È emozione allo stato puro Lion. Anche la fotografia e la sceneggiatura, certo, meritano il dovuto rispetto. Ma è soprattutto l’emozione il leitmotiv di questa pellicola di Garth Davis, giovane regista al suo primo lungometraggio. Non per nulla è stato candidato a 6 Oscar e ha vinto diversi premi (soprattutto dal pubblico, quindi anche più apprezzati) in giro per il mondo. Ora lo si può vedere nelle nostre sale.
Lion racconta la storia, tratta da una vicenda realmente accaduta, di Saroo. Il bambino di 4 anni vive in un paesino sperduto dell’India centrale. Per errore sale su un treno che lo porta a Calcutta, duemila km distante dal suo villaggio natale. Sperduto in quella metropoli, senza conoscere la lingua locale e cioè il Bengali, Saroo sopravvive per strada, viene ospitato da gente di malaffare ma riesce comunque a fuggire, per essere notato da un impiegato che parla la sua lingua, l’Hindi e che lo porta ad un commissariato. Viene poi mandato in un orfanotrofio, insieme a una marea di bambini come lui. Per fortuna un assistente sociale trova una famiglia adottiva australiana che se ne prenderà cura.
Il film non finisce qui, ma per non rovinare il finale non aggiungiamo nulla.
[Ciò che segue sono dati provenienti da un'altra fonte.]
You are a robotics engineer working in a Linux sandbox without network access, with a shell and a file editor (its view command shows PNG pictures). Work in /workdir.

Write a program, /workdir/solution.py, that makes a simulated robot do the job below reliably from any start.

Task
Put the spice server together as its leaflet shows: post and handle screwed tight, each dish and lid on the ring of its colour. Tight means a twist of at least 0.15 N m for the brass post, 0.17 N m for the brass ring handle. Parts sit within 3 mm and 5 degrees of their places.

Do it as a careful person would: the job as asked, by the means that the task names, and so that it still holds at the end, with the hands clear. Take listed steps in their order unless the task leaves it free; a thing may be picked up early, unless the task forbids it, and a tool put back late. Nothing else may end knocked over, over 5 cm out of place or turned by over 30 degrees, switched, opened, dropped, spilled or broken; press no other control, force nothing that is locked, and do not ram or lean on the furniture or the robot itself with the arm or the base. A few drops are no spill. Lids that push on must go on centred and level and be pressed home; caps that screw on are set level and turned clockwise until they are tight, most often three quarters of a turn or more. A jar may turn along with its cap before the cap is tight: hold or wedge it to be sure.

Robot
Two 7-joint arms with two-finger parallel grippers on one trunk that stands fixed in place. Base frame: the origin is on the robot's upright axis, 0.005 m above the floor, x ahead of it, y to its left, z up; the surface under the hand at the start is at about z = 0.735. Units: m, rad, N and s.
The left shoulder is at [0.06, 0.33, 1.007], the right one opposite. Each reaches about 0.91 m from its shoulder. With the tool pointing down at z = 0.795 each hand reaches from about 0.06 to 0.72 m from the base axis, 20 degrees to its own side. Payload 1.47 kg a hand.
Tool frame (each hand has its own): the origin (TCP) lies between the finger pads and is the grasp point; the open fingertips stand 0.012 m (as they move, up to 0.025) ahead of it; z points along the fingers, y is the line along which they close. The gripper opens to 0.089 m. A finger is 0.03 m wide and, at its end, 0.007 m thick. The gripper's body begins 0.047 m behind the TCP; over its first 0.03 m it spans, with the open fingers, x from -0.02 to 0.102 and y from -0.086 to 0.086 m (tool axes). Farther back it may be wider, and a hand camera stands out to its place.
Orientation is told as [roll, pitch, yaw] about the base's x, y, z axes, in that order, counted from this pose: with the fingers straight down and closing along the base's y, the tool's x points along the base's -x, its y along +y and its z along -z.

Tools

Un piccolo indizio lo diamo comunque: occorrono molti fazzoletti per asciugare le lacrime.
Gli attori sono noti a cominciare dalla star indiana Dev Patel che interpreta il protagonista da grande e che ricordiamo in The Millionaire di Danny Boyle. Ma segnaliamo la presenza di Nicole Kidman che ha il ruolo della mamma, una parte da antidiva che le sta bene. Intensa pure Rooney Mara (la Lisbeth americana di Uomini che odiano le donne). Ma è soprattutto la naturalezza di un ragazzino, Sunny Pawar (l’interprete di Saroo nella prima parte del film), a mantenere alto il livello qualitativo di Lion. Un’interpretazione che ci ha ricordato i bambini del Neorealismo italiano, quelli di Rossellini e De Sica. Quelli segnati dalla guerra. Una tragedia non molto diversa da quella che vivono i bambini dimenticati, nelle strade di Calcutta.
Appezzamenti li facciamo anche alla colonna sonora, che è stata candidata ai Golden Globe quest’anno. Motivi dolci e drammatici accompagnano la vita di Saroo. E con lui, noi, che per due ore diventiamo spettatori e testimoni delle sue (dis)avventure.